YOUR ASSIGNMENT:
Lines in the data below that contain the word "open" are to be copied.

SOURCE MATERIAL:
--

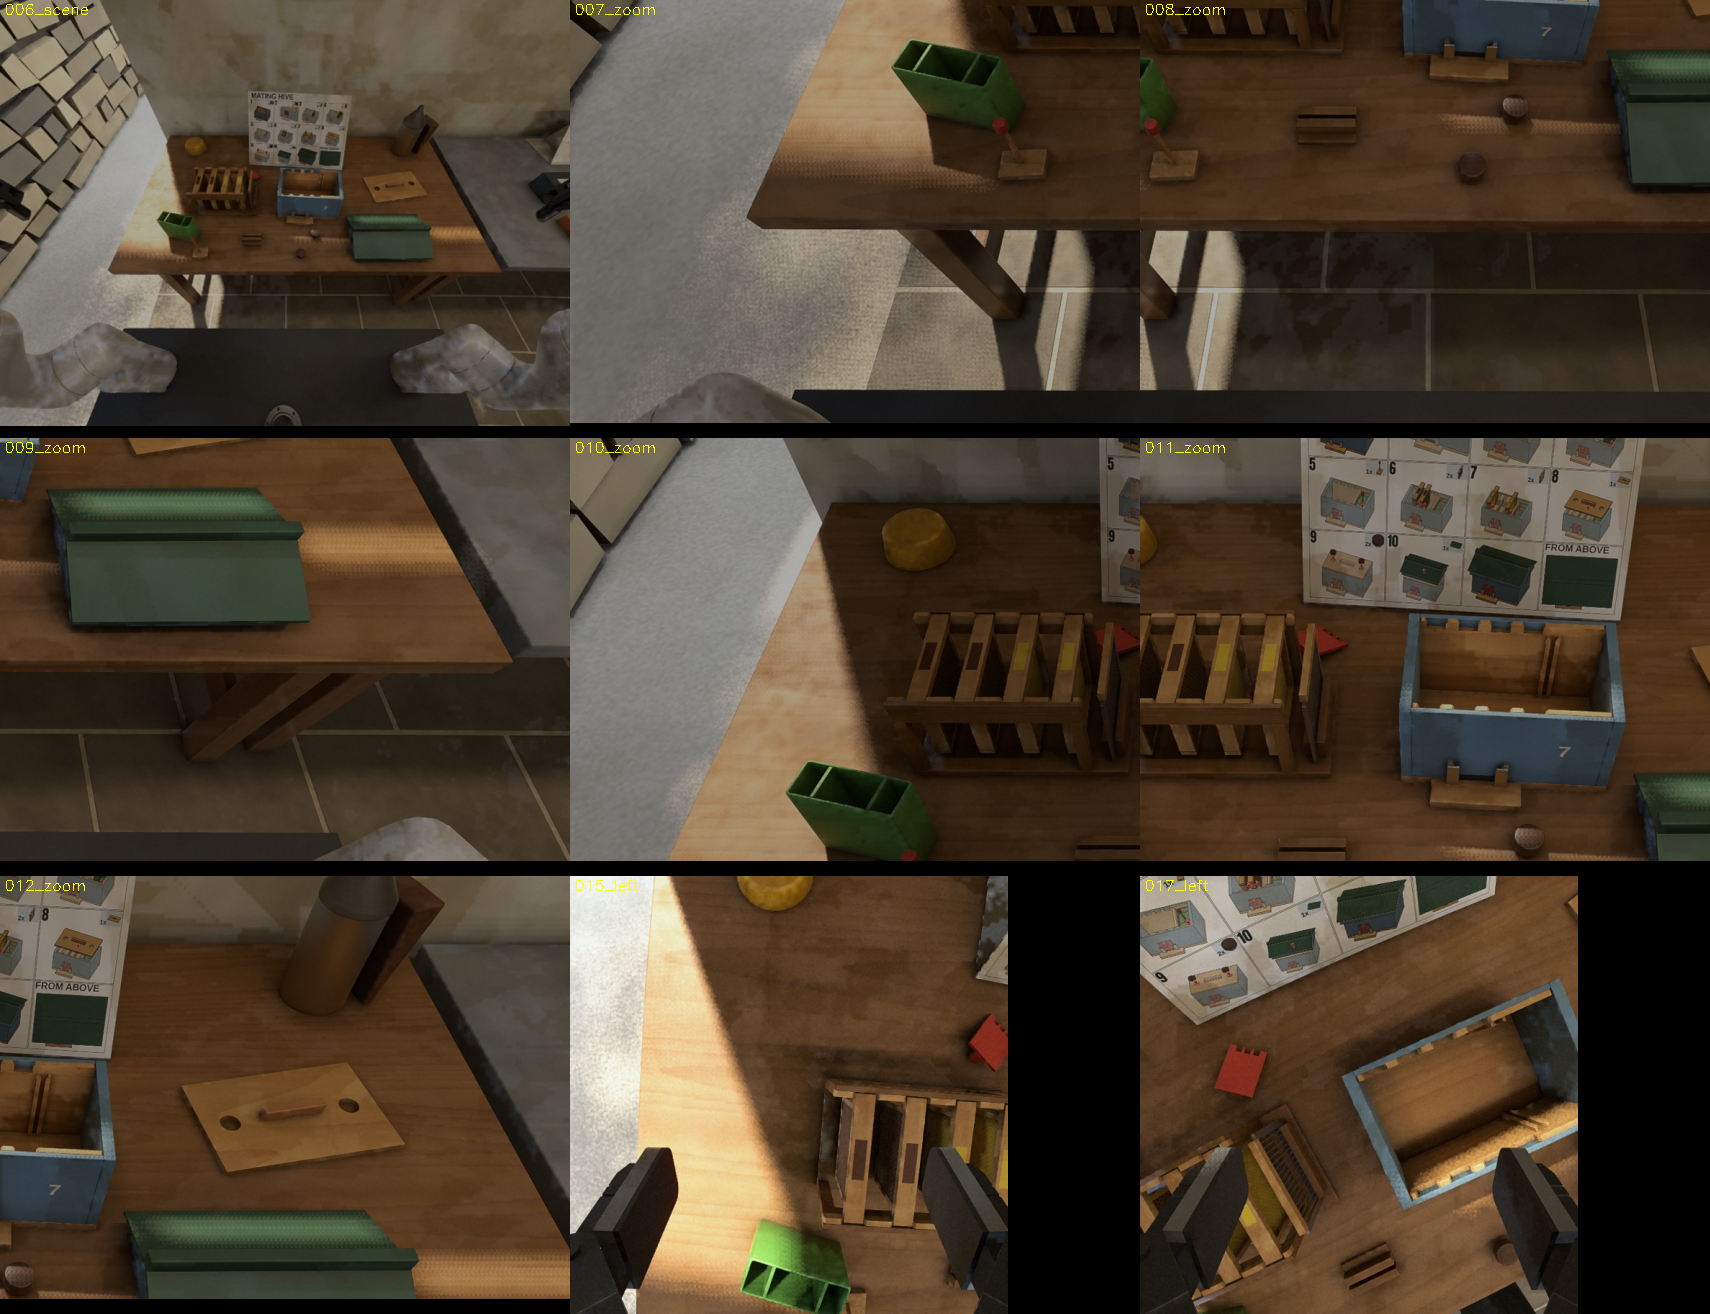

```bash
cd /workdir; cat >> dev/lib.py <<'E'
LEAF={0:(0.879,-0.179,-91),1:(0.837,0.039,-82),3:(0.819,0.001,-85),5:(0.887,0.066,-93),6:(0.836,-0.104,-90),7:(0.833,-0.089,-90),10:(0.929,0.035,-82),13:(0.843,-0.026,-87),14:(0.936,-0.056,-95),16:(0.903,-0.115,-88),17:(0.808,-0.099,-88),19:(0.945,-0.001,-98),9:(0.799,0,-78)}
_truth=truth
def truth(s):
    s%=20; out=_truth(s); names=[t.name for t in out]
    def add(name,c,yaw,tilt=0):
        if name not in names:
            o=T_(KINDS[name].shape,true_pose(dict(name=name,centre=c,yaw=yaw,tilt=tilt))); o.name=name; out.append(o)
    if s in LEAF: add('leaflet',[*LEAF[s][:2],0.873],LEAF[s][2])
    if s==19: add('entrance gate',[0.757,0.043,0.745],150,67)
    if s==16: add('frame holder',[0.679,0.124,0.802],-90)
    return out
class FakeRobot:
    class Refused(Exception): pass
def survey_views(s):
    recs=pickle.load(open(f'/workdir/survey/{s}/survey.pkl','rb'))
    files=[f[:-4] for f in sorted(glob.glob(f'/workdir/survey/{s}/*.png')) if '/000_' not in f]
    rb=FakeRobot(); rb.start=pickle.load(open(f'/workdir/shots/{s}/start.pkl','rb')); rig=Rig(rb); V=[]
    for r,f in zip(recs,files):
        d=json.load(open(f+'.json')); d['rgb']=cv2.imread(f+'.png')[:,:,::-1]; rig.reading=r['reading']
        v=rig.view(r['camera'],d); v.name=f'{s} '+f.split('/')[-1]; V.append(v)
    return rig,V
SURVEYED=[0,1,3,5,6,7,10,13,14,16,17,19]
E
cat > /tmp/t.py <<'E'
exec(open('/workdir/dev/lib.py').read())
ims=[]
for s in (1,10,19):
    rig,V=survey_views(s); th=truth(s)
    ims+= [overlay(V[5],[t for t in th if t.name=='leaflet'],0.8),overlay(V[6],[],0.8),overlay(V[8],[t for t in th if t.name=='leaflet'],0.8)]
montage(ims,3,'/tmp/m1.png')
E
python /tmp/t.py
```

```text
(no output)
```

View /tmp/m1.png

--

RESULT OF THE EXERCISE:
    recs=pickle.load(open(f'/workdir/survey/{s}/survey.pkl','rb'))
    rb=FakeRobot(); rb.start=pickle.load(open(f'/workdir/shots/{s}/start.pkl','rb')); rig=Rig(rb); V=[]
        d=json.load(open(f+'.json')); d['rgb']=cv2.imread(f+'.png')[:,:,::-1]; rig.reading=r['reading']
exec(open('/workdir/dev/lib.py').read())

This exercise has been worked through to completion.